VMware Cloud Revolution – The Role of the Traditional Operating System
A central theme that has appeared in VWware’s strategy presentations over the years is the role that the traditional OS will play.
At their recent VMworld 2010 conference, Paul Maritz gave a compelling keynote that made the case that the traditional operating system is losing its central position. Specifically the OS being squeezed from above and below:
From below: the OS’s role in mediating resource requests is being taken over by the hypervisor infrastructure
From above: the application frameworks are providing environments where developers can just push code and be somewhat divorced from aspects below the coding/application level
In VMware presentations in years past, the role of the OS was presented in different words.
The advantage of virtualization was described as having the ability to decouple the application from the underlying hardware. They showed the old, pre-virtualization stack with hardware/OS/application, with a strong binding between hardware and OS. In contrast, the stack after virtualization showed a strong binding between OS and application, which serves to free the application from being stuck on a piece of hardware. This clearly is the accepted view now, with virtual machines being fundamental components that can be moved from hardware to hardware and cloned to make many copies.

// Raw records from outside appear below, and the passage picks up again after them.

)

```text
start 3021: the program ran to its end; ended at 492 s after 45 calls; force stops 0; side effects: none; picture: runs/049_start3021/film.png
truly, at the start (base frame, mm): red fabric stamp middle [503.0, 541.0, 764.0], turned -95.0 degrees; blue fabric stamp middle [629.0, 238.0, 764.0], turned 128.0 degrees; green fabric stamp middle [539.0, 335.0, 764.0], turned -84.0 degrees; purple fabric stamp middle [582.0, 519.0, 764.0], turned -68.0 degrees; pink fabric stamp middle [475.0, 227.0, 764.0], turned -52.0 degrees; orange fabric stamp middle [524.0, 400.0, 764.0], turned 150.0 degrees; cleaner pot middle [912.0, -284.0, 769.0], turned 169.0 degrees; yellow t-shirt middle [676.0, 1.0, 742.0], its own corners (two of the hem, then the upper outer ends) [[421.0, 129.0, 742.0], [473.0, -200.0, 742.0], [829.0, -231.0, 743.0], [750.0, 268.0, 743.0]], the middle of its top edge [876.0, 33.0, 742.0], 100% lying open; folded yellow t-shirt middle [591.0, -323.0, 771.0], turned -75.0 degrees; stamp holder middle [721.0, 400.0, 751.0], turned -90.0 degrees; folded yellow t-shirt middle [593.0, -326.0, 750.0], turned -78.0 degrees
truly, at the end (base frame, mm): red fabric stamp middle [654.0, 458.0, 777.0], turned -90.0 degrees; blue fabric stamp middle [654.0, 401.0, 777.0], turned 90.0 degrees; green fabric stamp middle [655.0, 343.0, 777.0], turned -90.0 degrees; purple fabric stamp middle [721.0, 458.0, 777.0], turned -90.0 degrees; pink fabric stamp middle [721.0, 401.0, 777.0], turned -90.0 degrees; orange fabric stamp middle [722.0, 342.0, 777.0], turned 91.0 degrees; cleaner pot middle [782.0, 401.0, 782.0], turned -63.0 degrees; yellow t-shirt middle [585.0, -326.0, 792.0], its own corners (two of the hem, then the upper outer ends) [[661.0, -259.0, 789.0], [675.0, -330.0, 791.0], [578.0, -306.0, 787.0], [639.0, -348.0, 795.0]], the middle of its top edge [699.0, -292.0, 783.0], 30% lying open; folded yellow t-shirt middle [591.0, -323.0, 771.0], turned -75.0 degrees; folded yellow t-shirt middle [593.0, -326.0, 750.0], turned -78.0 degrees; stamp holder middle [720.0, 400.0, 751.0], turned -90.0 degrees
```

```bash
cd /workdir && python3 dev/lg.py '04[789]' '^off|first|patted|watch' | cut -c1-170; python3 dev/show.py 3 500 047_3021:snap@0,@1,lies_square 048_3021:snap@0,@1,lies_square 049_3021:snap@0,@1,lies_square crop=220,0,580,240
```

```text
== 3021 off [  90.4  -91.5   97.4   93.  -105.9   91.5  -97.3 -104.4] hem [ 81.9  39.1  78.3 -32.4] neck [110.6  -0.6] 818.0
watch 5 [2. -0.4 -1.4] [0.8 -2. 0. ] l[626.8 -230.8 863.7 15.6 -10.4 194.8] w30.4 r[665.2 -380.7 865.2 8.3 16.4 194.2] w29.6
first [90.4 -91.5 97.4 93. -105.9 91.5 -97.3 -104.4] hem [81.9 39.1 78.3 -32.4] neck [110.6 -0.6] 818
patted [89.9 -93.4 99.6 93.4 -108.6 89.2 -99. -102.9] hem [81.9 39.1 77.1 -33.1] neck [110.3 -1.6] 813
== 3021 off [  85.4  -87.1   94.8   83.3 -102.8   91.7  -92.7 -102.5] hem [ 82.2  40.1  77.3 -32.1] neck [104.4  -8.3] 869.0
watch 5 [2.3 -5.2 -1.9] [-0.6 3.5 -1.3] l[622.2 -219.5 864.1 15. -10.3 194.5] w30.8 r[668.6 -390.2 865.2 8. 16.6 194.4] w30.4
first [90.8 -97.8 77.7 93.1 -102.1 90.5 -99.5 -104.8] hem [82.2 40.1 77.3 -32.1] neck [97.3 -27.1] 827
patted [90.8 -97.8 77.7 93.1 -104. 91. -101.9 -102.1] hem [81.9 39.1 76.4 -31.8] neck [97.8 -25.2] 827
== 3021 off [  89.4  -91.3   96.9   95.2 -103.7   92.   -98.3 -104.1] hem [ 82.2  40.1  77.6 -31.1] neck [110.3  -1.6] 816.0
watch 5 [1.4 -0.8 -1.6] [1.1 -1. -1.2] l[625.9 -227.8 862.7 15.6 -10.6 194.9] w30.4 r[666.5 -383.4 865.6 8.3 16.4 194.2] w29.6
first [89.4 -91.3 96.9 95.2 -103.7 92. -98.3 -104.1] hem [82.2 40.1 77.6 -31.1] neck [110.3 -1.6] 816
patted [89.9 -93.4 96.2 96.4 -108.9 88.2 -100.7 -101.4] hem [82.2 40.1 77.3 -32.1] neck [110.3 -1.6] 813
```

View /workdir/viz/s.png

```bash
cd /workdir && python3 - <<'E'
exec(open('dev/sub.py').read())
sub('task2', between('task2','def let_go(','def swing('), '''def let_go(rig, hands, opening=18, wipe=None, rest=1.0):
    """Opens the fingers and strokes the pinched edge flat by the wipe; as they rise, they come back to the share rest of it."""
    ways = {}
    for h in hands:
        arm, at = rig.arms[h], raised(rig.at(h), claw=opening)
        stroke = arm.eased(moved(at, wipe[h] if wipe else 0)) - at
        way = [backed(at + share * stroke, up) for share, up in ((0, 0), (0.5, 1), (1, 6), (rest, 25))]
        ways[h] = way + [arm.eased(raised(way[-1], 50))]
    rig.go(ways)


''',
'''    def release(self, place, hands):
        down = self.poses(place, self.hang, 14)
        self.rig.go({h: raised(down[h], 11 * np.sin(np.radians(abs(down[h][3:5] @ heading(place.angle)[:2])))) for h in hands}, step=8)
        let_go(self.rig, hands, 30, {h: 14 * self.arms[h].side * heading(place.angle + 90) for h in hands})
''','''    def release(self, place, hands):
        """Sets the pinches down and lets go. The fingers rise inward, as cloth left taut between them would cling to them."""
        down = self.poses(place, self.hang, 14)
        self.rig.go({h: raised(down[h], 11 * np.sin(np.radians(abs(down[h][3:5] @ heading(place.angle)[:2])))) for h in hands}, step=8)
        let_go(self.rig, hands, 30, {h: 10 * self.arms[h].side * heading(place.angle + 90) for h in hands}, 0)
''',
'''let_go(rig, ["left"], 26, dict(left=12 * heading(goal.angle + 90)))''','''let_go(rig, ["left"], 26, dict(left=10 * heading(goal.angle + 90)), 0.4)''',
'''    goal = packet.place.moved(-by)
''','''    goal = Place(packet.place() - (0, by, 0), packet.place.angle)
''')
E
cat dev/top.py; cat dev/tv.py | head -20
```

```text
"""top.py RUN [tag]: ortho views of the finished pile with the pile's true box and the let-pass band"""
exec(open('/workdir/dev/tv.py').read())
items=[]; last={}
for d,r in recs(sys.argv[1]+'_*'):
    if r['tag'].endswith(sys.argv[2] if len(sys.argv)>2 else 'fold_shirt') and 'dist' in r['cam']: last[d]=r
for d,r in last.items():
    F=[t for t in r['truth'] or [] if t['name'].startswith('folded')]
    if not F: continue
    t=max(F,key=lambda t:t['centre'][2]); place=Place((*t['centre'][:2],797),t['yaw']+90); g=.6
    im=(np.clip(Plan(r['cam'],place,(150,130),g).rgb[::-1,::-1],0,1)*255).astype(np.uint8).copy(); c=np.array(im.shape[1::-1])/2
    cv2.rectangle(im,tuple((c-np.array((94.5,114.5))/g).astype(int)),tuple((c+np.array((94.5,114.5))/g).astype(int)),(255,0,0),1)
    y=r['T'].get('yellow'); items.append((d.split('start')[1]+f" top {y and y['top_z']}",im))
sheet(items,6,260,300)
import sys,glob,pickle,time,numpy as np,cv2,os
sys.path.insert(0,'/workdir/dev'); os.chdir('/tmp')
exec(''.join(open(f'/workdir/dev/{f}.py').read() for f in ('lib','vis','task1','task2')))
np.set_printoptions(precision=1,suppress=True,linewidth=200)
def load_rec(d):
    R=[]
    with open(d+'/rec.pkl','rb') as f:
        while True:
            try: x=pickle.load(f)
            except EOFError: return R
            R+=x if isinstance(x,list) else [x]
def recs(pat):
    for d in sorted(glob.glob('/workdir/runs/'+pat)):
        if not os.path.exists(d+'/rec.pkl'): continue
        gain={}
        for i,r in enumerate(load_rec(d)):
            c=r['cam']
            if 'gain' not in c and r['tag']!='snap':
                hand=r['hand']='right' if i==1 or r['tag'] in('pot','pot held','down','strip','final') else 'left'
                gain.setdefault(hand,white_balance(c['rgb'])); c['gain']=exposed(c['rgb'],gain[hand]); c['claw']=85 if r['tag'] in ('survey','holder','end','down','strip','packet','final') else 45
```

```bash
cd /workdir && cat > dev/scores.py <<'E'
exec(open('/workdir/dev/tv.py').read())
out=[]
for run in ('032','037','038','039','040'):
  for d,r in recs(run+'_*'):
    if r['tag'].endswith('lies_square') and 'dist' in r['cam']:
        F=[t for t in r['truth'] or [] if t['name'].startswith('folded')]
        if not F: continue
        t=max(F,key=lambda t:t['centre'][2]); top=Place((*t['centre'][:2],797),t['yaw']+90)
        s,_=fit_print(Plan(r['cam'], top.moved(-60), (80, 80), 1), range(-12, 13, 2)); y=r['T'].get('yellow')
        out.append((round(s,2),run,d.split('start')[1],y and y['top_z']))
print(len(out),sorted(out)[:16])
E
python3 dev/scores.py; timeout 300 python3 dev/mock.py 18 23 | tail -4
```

However, taking a virtual machine as a basic IT unit does not necessarily diminish the role of the OS. In fact, one can distinguish between two different views of the virtual machine: the virtual machine as black box, i.e., the virtual appliance view, and a white box view of the virtual machine.
In the past, the virtual appliance (the blackbox view) has meet with resistance from IT shops, which typically standardize on particular operating systems and patch management solutions; that is, they view a virtual machine as a white box, the exact details of the OS being key. Their hiring for system admins are not in terms of generic system admin, but looking for experience in either Windows, Linux, Mac, etc.
The challenge with the appliance model has been particularly true on the server side, while in comparison, this model has had most its traction on the networking and storage device side. We believe that a key difference that accounts for the acceptance of an appliance on the networking side versus the server side is that most networking gear typically has rich unified configuration languages (IOS, Junos, etc). In contrast, on the server side there is no uniform configuration language and instead separation between OS configuration and application configuration. Moreover each application has its own configuration language and paradigm.
The Incredible Diminishing Operating System
The trade-off that results is that in the networking world it is relatively harder to add new applications/services, this being typically the role of the network vendor, while on the server side, the emphasis is enabling third party applications; moreover, the OS vendors are not responsible for all the applications. Instead one key role of the OS is to provide this application flexibility (e.g., package management, installation) to allow a large number of applications from many different vendors to be installed and coexist and share when needed common libraries or services.
One challenge to VMware’s view of the diminishing operating system is what will play this critical package-management/installation role of the OS.